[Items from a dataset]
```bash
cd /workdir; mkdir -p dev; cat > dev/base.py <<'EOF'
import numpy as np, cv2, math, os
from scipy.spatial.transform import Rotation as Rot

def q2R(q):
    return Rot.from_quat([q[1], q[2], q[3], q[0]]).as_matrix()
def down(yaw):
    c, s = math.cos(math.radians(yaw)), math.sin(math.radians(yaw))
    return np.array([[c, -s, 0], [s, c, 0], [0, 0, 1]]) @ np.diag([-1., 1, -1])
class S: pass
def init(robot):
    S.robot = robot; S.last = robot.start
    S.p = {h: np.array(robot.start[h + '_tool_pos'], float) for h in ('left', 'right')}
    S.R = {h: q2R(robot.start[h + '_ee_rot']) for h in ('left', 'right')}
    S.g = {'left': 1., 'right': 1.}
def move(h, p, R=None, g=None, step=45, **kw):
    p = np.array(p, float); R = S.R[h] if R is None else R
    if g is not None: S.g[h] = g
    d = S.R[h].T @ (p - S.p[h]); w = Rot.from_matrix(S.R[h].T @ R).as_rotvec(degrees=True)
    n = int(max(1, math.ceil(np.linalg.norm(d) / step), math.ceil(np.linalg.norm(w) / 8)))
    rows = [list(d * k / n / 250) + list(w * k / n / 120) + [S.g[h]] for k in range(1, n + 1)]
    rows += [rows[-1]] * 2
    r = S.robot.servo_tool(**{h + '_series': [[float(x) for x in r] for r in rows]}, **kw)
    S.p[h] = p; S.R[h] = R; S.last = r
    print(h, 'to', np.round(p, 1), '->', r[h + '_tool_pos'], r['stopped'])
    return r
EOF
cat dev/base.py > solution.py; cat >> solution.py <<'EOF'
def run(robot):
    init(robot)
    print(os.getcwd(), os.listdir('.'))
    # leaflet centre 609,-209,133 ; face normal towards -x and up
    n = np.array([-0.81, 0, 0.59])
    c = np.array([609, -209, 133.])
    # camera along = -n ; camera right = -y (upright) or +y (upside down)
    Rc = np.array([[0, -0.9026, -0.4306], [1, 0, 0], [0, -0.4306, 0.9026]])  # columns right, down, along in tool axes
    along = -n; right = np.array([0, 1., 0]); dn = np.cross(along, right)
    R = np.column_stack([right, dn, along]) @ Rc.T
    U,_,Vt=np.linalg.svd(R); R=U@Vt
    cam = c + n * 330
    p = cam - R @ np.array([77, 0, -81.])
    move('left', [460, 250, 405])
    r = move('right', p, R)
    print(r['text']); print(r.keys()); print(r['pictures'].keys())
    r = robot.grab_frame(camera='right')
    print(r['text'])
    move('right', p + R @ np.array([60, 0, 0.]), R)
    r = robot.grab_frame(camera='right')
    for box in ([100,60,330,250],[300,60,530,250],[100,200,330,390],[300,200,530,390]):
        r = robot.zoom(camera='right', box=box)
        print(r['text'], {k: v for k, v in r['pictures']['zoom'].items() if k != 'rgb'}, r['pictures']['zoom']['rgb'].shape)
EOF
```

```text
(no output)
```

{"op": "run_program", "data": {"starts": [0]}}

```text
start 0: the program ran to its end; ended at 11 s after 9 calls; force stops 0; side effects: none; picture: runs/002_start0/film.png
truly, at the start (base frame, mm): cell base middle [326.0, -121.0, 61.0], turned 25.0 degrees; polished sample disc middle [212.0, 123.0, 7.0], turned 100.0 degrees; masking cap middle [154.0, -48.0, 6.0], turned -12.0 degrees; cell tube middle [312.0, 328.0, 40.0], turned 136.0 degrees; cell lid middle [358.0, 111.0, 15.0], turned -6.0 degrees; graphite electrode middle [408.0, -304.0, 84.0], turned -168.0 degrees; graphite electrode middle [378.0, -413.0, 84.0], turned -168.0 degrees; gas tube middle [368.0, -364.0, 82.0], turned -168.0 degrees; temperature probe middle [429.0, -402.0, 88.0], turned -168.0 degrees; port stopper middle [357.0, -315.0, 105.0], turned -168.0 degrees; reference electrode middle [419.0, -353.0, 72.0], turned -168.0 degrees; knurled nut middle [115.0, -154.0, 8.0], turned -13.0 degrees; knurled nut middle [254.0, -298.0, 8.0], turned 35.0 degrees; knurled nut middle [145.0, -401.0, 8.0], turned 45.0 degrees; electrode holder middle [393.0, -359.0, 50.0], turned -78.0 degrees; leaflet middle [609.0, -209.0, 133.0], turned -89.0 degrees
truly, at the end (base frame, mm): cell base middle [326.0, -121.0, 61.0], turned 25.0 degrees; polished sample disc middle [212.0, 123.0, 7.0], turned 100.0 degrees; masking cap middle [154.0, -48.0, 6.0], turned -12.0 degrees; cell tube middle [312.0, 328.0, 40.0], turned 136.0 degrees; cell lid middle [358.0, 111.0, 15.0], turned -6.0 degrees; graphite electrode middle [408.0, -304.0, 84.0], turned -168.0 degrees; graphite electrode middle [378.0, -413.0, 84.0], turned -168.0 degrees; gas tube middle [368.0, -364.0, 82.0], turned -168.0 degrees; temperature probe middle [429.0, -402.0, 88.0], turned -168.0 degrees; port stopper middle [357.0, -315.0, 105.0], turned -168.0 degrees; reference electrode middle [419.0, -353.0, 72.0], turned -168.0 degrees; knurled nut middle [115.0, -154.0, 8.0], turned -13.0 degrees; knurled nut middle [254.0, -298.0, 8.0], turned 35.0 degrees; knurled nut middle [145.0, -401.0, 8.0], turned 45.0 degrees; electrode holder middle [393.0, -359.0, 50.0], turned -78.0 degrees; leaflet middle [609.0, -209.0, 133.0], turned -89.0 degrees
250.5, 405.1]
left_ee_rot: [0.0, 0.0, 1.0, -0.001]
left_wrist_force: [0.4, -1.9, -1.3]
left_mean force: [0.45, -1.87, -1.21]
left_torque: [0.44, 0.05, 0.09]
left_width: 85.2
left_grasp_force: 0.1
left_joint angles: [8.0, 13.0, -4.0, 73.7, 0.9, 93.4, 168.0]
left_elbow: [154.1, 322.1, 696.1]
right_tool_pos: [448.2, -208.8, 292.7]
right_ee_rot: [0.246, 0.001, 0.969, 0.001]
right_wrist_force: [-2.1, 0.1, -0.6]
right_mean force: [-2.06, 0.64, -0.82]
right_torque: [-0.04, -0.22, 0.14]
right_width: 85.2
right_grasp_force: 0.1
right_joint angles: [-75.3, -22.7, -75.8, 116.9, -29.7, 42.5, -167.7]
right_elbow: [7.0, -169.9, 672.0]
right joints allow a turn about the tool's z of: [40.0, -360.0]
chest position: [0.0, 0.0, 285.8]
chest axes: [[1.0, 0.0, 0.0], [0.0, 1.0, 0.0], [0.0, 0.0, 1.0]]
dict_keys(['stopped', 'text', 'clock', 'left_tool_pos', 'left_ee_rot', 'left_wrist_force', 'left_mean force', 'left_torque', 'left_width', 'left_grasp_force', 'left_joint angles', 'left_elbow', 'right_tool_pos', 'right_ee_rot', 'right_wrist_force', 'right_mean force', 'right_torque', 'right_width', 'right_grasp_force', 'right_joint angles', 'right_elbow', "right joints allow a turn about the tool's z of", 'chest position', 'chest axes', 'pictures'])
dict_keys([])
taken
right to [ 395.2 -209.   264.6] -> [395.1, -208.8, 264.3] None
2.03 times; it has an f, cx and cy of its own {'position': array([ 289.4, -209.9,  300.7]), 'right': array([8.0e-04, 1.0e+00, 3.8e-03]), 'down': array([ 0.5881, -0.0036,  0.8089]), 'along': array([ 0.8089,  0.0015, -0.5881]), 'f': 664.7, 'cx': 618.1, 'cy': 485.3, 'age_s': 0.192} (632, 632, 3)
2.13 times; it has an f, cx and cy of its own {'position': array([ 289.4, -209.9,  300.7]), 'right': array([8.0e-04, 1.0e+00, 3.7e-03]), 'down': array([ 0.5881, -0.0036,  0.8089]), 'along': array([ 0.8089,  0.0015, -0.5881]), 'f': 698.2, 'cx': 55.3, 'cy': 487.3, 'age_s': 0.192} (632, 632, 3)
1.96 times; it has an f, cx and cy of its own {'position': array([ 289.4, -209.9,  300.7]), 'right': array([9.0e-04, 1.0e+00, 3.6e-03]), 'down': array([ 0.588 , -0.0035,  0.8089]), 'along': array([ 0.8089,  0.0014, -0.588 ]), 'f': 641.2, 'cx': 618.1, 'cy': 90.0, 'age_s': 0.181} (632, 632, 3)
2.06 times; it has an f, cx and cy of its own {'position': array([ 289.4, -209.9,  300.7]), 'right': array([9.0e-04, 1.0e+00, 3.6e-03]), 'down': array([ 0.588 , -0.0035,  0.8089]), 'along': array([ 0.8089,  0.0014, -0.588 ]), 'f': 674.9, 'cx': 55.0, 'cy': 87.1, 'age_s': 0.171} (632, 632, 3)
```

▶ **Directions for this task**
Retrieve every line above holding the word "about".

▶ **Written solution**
right joints allow a turn about the tool's z of: [40.0, -360.0]
dict_keys(['stopped', 'text', 'clock', 'left_tool_pos', 'left_ee_rot', 'left_wrist_force', 'left_mean force', 'left_torque', 'left_width', 'left_grasp_force', 'left_joint angles', 'left_elbow', 'right_tool_pos', 'right_ee_rot', 'right_wrist_force', 'right_mean force', 'right_torque', 'right_width', 'right_grasp_force', 'right_joint angles', 'right_elbow', "right joints allow a turn about the tool's z of", 'chest position', 'chest axes', 'pictures'])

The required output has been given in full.